FIG. 6 is a diagram illustrating an example of a quantization noise spectrum when a signal having a substantially flat spectrum is input according to the embodiment.

FIG. 7 is a diagram illustrating an example of bit allocation when a signal having high tonality is input according to the embodiment.

FIG. 8 is a diagram illustrating an example of a quantization noise spectrum when a signal having high tonality is input according to the embodiment.
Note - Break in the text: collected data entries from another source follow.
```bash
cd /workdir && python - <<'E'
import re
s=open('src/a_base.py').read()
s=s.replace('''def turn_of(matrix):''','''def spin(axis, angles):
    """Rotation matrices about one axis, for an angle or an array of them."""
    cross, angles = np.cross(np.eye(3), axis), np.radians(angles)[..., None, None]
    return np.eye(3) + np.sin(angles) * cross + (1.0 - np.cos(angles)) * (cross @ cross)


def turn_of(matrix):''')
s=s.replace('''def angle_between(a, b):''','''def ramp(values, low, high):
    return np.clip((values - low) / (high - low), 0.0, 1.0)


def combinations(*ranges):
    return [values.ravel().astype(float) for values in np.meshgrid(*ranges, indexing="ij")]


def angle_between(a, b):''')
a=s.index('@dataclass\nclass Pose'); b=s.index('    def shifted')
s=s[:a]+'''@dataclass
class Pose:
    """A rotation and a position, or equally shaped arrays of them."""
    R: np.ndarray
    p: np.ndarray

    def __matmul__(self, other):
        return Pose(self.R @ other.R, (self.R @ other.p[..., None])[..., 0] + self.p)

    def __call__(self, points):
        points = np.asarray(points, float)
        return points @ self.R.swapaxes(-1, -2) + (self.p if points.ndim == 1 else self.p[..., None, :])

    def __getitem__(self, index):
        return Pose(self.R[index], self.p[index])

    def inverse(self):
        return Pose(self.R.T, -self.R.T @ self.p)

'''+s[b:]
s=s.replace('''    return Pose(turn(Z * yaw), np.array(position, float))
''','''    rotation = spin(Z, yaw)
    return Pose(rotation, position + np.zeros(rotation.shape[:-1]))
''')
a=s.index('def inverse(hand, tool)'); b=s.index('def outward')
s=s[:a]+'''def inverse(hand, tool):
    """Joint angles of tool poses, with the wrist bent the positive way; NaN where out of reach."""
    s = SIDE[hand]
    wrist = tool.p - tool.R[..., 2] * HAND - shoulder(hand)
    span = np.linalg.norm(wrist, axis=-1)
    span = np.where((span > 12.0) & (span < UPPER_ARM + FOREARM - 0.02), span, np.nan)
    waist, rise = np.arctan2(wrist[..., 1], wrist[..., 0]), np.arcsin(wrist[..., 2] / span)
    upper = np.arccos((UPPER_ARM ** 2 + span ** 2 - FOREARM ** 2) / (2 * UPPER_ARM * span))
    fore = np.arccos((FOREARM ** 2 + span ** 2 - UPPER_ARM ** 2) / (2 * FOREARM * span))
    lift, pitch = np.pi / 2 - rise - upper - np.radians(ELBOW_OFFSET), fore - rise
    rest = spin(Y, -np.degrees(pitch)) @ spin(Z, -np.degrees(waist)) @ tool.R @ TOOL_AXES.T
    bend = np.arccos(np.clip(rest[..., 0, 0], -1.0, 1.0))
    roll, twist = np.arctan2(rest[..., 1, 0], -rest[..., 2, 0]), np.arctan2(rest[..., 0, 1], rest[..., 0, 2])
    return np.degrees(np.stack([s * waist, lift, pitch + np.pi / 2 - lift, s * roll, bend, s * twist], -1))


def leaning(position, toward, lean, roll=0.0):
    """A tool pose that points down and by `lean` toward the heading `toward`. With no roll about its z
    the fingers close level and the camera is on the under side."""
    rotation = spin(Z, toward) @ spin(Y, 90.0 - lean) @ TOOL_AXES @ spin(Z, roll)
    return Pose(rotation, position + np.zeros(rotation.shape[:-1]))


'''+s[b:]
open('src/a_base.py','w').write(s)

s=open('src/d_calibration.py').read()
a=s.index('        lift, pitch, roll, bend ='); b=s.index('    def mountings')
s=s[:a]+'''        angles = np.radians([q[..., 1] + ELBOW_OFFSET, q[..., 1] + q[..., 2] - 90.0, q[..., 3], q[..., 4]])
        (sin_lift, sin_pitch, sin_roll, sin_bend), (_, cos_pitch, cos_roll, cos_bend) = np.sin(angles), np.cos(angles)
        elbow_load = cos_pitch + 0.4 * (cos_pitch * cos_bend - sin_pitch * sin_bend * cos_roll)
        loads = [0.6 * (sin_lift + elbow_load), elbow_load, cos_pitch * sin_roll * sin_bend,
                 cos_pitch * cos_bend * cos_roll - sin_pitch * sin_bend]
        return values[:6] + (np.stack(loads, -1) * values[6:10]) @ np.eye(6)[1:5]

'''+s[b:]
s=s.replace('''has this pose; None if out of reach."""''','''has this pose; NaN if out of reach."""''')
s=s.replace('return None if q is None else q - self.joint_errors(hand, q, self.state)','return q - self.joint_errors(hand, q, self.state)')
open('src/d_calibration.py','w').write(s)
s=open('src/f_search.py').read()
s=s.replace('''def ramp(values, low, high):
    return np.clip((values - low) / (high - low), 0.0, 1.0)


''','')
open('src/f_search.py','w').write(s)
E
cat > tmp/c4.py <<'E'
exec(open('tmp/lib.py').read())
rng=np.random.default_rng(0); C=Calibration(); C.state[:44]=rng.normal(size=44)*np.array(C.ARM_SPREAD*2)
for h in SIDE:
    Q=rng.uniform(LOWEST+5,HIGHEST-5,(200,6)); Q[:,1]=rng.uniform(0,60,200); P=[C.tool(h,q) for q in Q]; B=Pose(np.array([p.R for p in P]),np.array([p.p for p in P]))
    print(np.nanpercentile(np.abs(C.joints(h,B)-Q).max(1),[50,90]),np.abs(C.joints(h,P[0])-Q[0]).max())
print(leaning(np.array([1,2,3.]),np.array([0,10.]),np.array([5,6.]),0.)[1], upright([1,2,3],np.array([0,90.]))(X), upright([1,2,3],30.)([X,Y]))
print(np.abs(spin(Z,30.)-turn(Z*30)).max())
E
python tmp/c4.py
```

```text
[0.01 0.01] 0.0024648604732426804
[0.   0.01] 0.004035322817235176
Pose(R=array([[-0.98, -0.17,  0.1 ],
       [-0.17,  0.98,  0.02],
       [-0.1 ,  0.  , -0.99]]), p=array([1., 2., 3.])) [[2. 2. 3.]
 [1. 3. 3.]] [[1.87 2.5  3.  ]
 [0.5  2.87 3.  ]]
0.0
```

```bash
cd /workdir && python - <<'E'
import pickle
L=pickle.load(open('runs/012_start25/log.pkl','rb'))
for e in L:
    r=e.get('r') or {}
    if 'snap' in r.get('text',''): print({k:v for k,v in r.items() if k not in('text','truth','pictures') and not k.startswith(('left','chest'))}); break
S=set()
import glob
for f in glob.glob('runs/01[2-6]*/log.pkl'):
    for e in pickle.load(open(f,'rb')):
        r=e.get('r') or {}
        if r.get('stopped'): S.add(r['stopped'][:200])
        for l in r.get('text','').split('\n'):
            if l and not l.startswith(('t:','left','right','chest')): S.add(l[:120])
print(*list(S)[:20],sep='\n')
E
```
FIG. 9 is a block circuit diagram showing a configuration example of a decoding device for the encoding device of the embodiment.

[Explanation of symbols]

10 High efficiency coding circuit input terminal 11, 12 QMF circuit 13, 14, 15 MDCT circuit 16, 17, 18 ... Adaptive bit allocation coding circuit 19, 20, 21,. -Block size determination circuit 22, 24, 26 ... Encoding output terminal 23, 25, 27 ... Block size information output terminal 122, 124, 126 ... Encoding input terminal 123, 125, 127 ... Block size information input terminals 116, 117, 118 ... adaptive bit allocation decoding circuits 113, 114, 115 ... IMDCT circuits 112, 111 ... IQMF circuits 110 ... high efficiency decoding circuit output terminals 300 .. Adaptive bit allocation function section 302: block indicating total number of usable bits 303: energy calculation circuit for each band 304: energy Lugi-dependent bit distribution circuit 305: fixed bit distribution circuit 306: bit sum operation circuit

──────────────────────────────────────────────────続 き Continued on the front page (58) Field surveyed (Int.Cl. ⁷ , DB name) H03M 7/30

Claims (4)

(57) [Claims] 1. An input digital signal is divided into a plurality of frequency bands, and after a block size is adaptively changed for each frequency band, spectrum data is obtained by performing an orthogonal transform. A high-efficiency encoding method for digital data in which bits are adaptively allocated for each of the bits, wherein bits used for bit allocation are predetermined fixed bit allocations and bit allocations depending on the size of signals in a block. The high efficiency encoding method for digital data, wherein the fixed bit allocation pattern is selected from a plurality of fixed bit allocation patterns having different allocation patterns. 2. The digital data according to claim 1, wherein the fixed bit allocation pattern selects a fixed bit allocation pattern with less bit allocation to a high frequency band according to the size of a signal in a band. High efficiency encoding method. 3. The fixed bit allocation pattern according to claim 1, wherein the fixed bit allocation pattern is selected according to the size of the non-blocking frequency division output by a frequency division method of further dividing the non-blocking frequency division output into a blocking frequency. Item 2. The method for highly efficient encoding of digital data according to Item 1. 4. An input digital signal is divided into a plurality of frequency bands, and a block size is adaptively changed for each frequency band. Then, orthogonal transform is performed to obtain spectrum data. A digital data high-efficiency encoding device that adaptively allocates bits for each bit, wherein bits used for bit allocation are predetermined fixed bit allocations and allocations depending on signal sizes in blocks. And a means for allocating the fixed bit allocation pattern to a plurality of fixed bit allocation patterns having different allocation patterns.